Trotz der vermeintlich verbotenen Gefühle im Verborgenen blieben Sarah und Till noch lange befreundet. Allerdings trafen sie sich nicht mehr allzu oft. Vielleicht lag es an ihren Gefühlen füreinander, die sie beide versuchten, zu verdrängen. Sie hatten beide versucht, sich abzulenken.

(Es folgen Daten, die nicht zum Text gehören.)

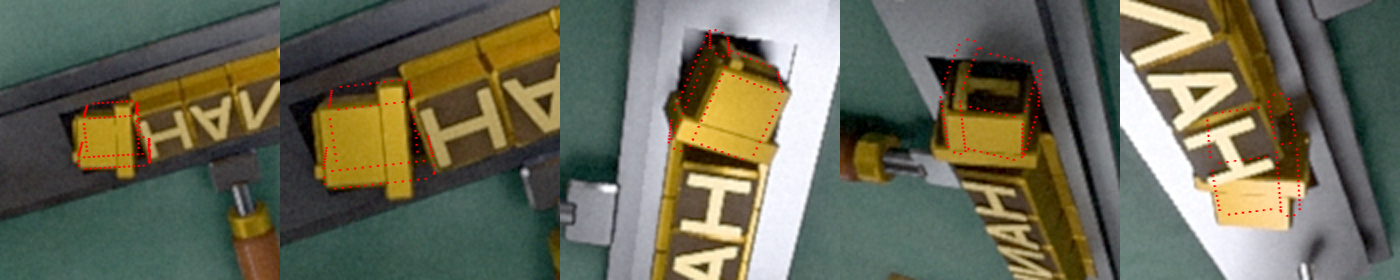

Sie trafen sich mit anderen Freunden und verbrachten nur noch sehr wenig Zeit miteinander. Während dieser Zeit versuchten sie, wie gewohnt miteinander umzugehen, was auch ganz gut geklappt zu haben schien. Und Dank größter Bemühungen schafften sie es, feste Partner zu finden und sich auf ihre jeweiligen Beziehungen einzulassen. Till schien es etwas leichter gefallen zu sein als Sarah. Sarah saß wie immer auf der kleinen Mauer im Schulhof, als sie Till einige Meter weiter weg dastehen sah. Allerdings war er nicht alleine gewesen. Er hatte ein Mädchen im Arm und ab und zu hatten sie sich geküsst. Im ersten Moment versetzte es Sarah einen Stich mitten ins Herz, aber sie versuchte sich schnell ins Gedächtnis zu rufen, dass es ganz gut so war.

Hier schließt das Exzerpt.